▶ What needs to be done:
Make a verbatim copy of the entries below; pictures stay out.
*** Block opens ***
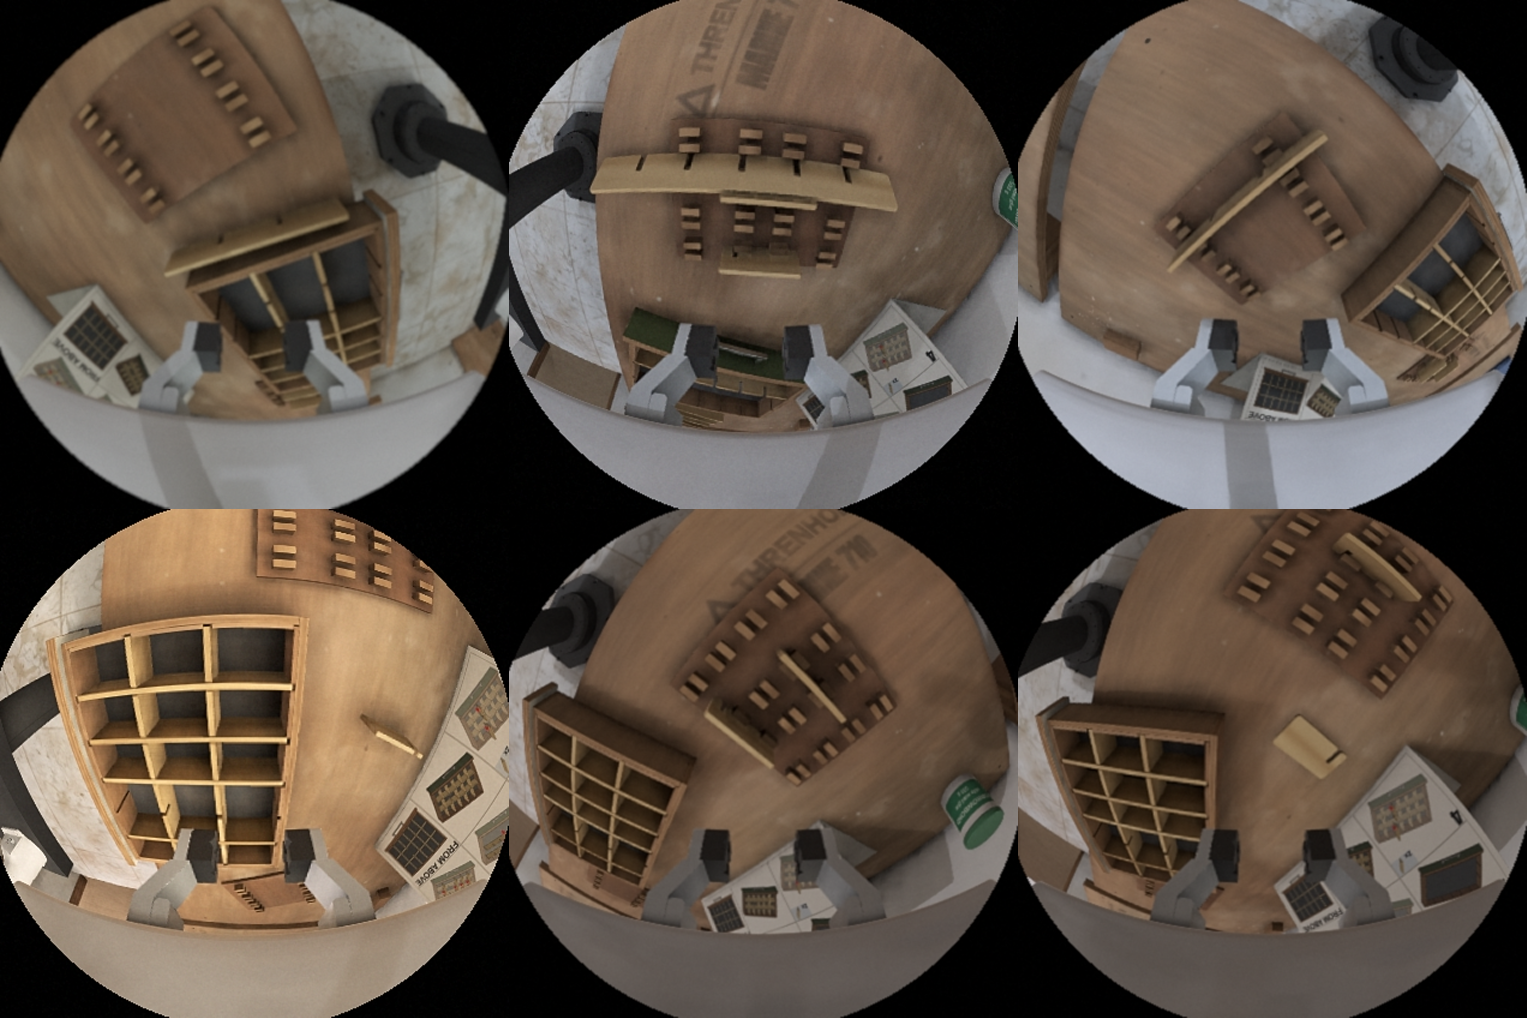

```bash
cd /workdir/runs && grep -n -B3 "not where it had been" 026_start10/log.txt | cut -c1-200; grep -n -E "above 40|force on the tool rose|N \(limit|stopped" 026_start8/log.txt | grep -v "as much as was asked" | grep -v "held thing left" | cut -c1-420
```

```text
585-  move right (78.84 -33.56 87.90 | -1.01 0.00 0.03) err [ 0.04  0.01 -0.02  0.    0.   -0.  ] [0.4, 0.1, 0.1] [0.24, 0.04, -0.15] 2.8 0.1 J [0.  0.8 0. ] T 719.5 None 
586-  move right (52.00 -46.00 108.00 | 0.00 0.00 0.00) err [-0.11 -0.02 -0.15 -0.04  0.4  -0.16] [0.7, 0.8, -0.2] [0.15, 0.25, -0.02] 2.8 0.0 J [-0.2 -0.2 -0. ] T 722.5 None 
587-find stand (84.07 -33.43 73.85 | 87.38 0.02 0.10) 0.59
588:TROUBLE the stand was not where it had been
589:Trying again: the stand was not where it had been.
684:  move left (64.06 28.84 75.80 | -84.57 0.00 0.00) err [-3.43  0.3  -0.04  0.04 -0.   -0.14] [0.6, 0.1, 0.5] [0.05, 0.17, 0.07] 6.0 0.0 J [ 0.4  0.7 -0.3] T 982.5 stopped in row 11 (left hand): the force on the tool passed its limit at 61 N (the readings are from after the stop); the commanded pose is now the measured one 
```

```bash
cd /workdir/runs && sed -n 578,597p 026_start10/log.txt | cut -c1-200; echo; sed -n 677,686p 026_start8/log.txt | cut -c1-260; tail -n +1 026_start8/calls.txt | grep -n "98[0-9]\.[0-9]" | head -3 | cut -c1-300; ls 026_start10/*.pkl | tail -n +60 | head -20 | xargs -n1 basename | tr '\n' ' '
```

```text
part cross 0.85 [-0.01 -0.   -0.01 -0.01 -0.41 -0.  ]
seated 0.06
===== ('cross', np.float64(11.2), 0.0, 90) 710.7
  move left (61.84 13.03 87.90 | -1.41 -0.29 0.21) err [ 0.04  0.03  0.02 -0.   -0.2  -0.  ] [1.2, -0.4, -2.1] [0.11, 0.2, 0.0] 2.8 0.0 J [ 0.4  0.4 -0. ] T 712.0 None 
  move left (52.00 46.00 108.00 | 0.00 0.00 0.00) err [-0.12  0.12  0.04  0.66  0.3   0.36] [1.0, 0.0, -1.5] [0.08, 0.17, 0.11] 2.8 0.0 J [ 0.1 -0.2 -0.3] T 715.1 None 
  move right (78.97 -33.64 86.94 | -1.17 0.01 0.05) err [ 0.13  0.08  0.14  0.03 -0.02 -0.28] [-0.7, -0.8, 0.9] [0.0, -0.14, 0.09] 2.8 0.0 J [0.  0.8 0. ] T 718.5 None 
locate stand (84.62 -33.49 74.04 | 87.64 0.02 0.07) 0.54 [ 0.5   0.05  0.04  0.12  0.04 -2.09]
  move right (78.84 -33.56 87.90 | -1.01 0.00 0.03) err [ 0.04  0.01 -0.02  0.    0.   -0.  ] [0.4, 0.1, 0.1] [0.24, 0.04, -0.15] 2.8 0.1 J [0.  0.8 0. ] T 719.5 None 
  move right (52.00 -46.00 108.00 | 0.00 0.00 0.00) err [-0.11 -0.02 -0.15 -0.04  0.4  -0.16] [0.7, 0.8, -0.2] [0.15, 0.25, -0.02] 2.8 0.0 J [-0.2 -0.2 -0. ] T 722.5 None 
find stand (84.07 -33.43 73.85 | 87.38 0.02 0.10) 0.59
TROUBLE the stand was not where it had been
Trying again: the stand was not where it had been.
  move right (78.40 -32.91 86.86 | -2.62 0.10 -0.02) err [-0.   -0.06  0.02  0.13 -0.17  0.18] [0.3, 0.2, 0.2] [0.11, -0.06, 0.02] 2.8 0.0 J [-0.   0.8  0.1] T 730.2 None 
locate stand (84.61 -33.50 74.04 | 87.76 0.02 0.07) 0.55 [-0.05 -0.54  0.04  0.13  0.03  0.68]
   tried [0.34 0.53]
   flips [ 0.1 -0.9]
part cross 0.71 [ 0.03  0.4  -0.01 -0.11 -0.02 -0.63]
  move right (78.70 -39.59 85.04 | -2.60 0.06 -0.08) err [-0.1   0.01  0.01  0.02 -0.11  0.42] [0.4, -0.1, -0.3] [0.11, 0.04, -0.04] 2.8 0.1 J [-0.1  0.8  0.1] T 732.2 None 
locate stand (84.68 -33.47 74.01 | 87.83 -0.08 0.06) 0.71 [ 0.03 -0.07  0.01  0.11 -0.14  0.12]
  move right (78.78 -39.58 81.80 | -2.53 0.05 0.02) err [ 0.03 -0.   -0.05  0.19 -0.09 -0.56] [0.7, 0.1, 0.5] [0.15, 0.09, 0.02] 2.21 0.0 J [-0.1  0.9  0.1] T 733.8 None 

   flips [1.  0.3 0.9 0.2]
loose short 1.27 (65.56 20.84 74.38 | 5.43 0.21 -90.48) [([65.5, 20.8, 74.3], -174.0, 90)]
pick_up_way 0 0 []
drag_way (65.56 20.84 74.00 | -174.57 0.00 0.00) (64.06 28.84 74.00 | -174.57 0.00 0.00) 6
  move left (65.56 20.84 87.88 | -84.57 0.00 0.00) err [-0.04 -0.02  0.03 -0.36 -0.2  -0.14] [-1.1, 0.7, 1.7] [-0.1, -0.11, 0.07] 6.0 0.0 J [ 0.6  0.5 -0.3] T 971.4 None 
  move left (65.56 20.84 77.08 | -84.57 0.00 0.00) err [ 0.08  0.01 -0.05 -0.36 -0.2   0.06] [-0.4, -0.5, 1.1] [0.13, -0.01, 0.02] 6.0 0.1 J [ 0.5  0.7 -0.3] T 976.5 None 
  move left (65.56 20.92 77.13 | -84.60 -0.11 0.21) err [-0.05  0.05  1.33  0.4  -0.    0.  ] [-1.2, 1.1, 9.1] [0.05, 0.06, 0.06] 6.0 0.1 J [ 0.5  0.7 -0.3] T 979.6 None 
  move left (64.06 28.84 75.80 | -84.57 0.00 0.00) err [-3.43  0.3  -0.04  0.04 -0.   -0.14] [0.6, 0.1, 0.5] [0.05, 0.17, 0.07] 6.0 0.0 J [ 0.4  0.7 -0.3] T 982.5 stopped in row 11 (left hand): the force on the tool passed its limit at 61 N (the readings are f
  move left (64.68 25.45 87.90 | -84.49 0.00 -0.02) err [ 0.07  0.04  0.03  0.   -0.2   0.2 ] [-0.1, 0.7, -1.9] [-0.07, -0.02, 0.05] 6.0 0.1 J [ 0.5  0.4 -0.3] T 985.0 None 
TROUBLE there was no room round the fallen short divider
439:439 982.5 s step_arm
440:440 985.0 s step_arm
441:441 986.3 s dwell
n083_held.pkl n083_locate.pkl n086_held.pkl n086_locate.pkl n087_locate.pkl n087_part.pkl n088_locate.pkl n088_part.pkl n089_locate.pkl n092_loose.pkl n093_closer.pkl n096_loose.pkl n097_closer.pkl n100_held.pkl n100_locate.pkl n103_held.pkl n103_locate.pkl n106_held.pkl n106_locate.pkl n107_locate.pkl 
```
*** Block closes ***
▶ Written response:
```bash
cd /workdir/runs && grep -n -B3 "not where it had been" 026_start10/log.txt | cut -c1-200; grep -n -E "above 40|force on the tool rose|N \(limit|stopped" 026_start8/log.txt | grep -v "as much as was asked" | grep -v "held thing left" | cut -c1-420
```

```text
585-  move right (78.84 -33.56 87.90 | -1.01 0.00 0.03) err [ 0.04  0.01 -0.02  0.    0.   -0.  ] [0.4, 0.1, 0.1] [0.24, 0.04, -0.15] 2.8 0.1 J [0.  0.8 0. ] T 719.5 None 
586-  move right (52.00 -46.00 108.00 | 0.00 0.00 0.00) err [-0.11 -0.02 -0.15 -0.04  0.4  -0.16] [0.7, 0.8, -0.2] [0.15, 0.25, -0.02] 2.8 0.0 J [-0.2 -0.2 -0. ] T 722.5 None 
587-find stand (84.07 -33.43 73.85 | 87.38 0.02 0.10) 0.59
588:TROUBLE the stand was not where it had been
589:Trying again: the stand was not where it had been.
684:  move left (64.06 28.84 75.80 | -84.57 0.00 0.00) err [-3.43  0.3  -0.04  0.04 -0.   -0.14] [0.6, 0.1, 0.5] [0.05, 0.17, 0.07] 6.0 0.0 J [ 0.4  0.7 -0.3] T 982.5 stopped in row 11 (left hand): the force on the tool passed its limit at 61 N (the readings are from after the stop); the commanded pose is now the measured one 
```

```bash
cd /workdir/runs && sed -n 578,597p 026_start10/log.txt | cut -c1-200; echo; sed -n 677,686p 026_start8/log.txt | cut -c1-260; tail -n +1 026_start8/calls.txt | grep -n "98[0-9]\.[0-9]" | head -3 | cut -c1-300; ls 026_start10/*.pkl | tail -n +60 | head -20 | xargs -n1 basename | tr '\n' ' '
```

```text
part cross 0.85 [-0.01 -0.   -0.01 -0.01 -0.41 -0.  ]
seated 0.06
===== ('cross', np.float64(11.2), 0.0, 90) 710.7
  move left (61.84 13.03 87.90 | -1.41 -0.29 0.21) err [ 0.04  0.03  0.02 -0.   -0.2  -0.  ] [1.2, -0.4, -2.1] [0.11, 0.2, 0.0] 2.8 0.0 J [ 0.4  0.4 -0. ] T 712.0 None 
  move left (52.00 46.00 108.00 | 0.00 0.00 0.00) err [-0.12  0.12  0.04  0.66  0.3   0.36] [1.0, 0.0, -1.5] [0.08, 0.17, 0.11] 2.8 0.0 J [ 0.1 -0.2 -0.3] T 715.1 None 
  move right (78.97 -33.64 86.94 | -1.17 0.01 0.05) err [ 0.13  0.08  0.14  0.03 -0.02 -0.28] [-0.7, -0.8, 0.9] [0.0, -0.14, 0.09] 2.8 0.0 J [0.  0.8 0. ] T 718.5 None 
locate stand (84.62 -33.49 74.04 | 87.64 0.02 0.07) 0.54 [ 0.5   0.05  0.04  0.12  0.04 -2.09]
  move right (78.84 -33.56 87.90 | -1.01 0.00 0.03) err [ 0.04  0.01 -0.02  0.    0.   -0.  ] [0.4, 0.1, 0.1] [0.24, 0.04, -0.15] 2.8 0.1 J [0.  0.8 0. ] T 719.5 None 
  move right (52.00 -46.00 108.00 | 0.00 0.00 0.00) err [-0.11 -0.02 -0.15 -0.04  0.4  -0.16] [0.7, 0.8, -0.2] [0.15, 0.25, -0.02] 2.8 0.0 J [-0.2 -0.2 -0. ] T 722.5 None 
find stand (84.07 -33.43 73.85 | 87.38 0.02 0.10) 0.59
TROUBLE the stand was not where it had been
Trying again: the stand was not where it had been.
  move right (78.40 -32.91 86.86 | -2.62 0.10 -0.02) err [-0.   -0.06  0.02  0.13 -0.17  0.18] [0.3, 0.2, 0.2] [0.11, -0.06, 0.02] 2.8 0.0 J [-0.   0.8  0.1] T 730.2 None 
locate stand (84.61 -33.50 74.04 | 87.76 0.02 0.07) 0.55 [-0.05 -0.54  0.04  0.13  0.03  0.68]
   tried [0.34 0.53]
   flips [ 0.1 -0.9]
part cross 0.71 [ 0.03  0.4  -0.01 -0.11 -0.02 -0.63]
  move right (78.70 -39.59 85.04 | -2.60 0.06 -0.08) err [-0.1   0.01  0.01  0.02 -0.11  0.42] [0.4, -0.1, -0.3] [0.11, 0.04, -0.04] 2.8 0.1 J [-0.1  0.8  0.1] T 732.2 None 
locate stand (84.68 -33.47 74.01 | 87.83 -0.08 0.06) 0.71 [ 0.03 -0.07  0.01  0.11 -0.14  0.12]
  move right (78.78 -39.58 81.80 | -2.53 0.05 0.02) err [ 0.03 -0.   -0.05  0.19 -0.09 -0.56] [0.7, 0.1, 0.5] [0.15, 0.09, 0.02] 2.21 0.0 J [-0.1  0.9  0.1] T 733.8 None 

   flips [1.  0.3 0.9 0.2]
loose short 1.27 (65.56 20.84 74.38 | 5.43 0.21 -90.48) [([65.5, 20.8, 74.3], -174.0, 90)]
pick_up_way 0 0 []
drag_way (65.56 20.84 74.00 | -174.57 0.00 0.00) (64.06 28.84 74.00 | -174.57 0.00 0.00) 6
  move left (65.56 20.84 87.88 | -84.57 0.00 0.00) err [-0.04 -0.02  0.03 -0.36 -0.2  -0.14] [-1.1, 0.7, 1.7] [-0.1, -0.11, 0.07] 6.0 0.0 J [ 0.6  0.5 -0.3] T 971.4 None 
  move left (65.56 20.84 77.08 | -84.57 0.00 0.00) err [ 0.08  0.01 -0.05 -0.36 -0.2   0.06] [-0.4, -0.5, 1.1] [0.13, -0.01, 0.02] 6.0 0.1 J [ 0.5  0.7 -0.3] T 976.5 None 
  move left (65.56 20.92 77.13 | -84.60 -0.11 0.21) err [-0.05  0.05  1.33  0.4  -0.    0.  ] [-1.2, 1.1, 9.1] [0.05, 0.06, 0.06] 6.0 0.1 J [ 0.5  0.7 -0.3] T 979.6 None 
  move left (64.06 28.84 75.80 | -84.57 0.00 0.00) err [-3.43  0.3  -0.04  0.04 -0.   -0.14] [0.6, 0.1, 0.5] [0.05, 0.17, 0.07] 6.0 0.0 J [ 0.4  0.7 -0.3] T 982.5 stopped in row 11 (left hand): the force on the tool passed its limit at 61 N (the readings are f
  move left (64.68 25.45 87.90 | -84.49 0.00 -0.02) err [ 0.07  0.04  0.03  0.   -0.2   0.2 ] [-0.1, 0.7, -1.9] [-0.07, -0.02, 0.05] 6.0 0.1 J [ 0.5  0.4 -0.3] T 985.0 None 
TROUBLE there was no room round the fallen short divider
439:439 982.5 s step_arm
440:440 985.0 s step_arm
441:441 986.3 s dwell
n083_held.pkl n083_locate.pkl n086_held.pkl n086_locate.pkl n087_locate.pkl n087_part.pkl n088_locate.pkl n088_part.pkl n089_locate.pkl n092_loose.pkl n093_closer.pkl n096_loose.pkl n097_closer.pkl n100_held.pkl n100_locate.pkl n103_held.pkl n103_locate.pkl n106_held.pkl n106_locate.pkl n107_locate.pkl 
```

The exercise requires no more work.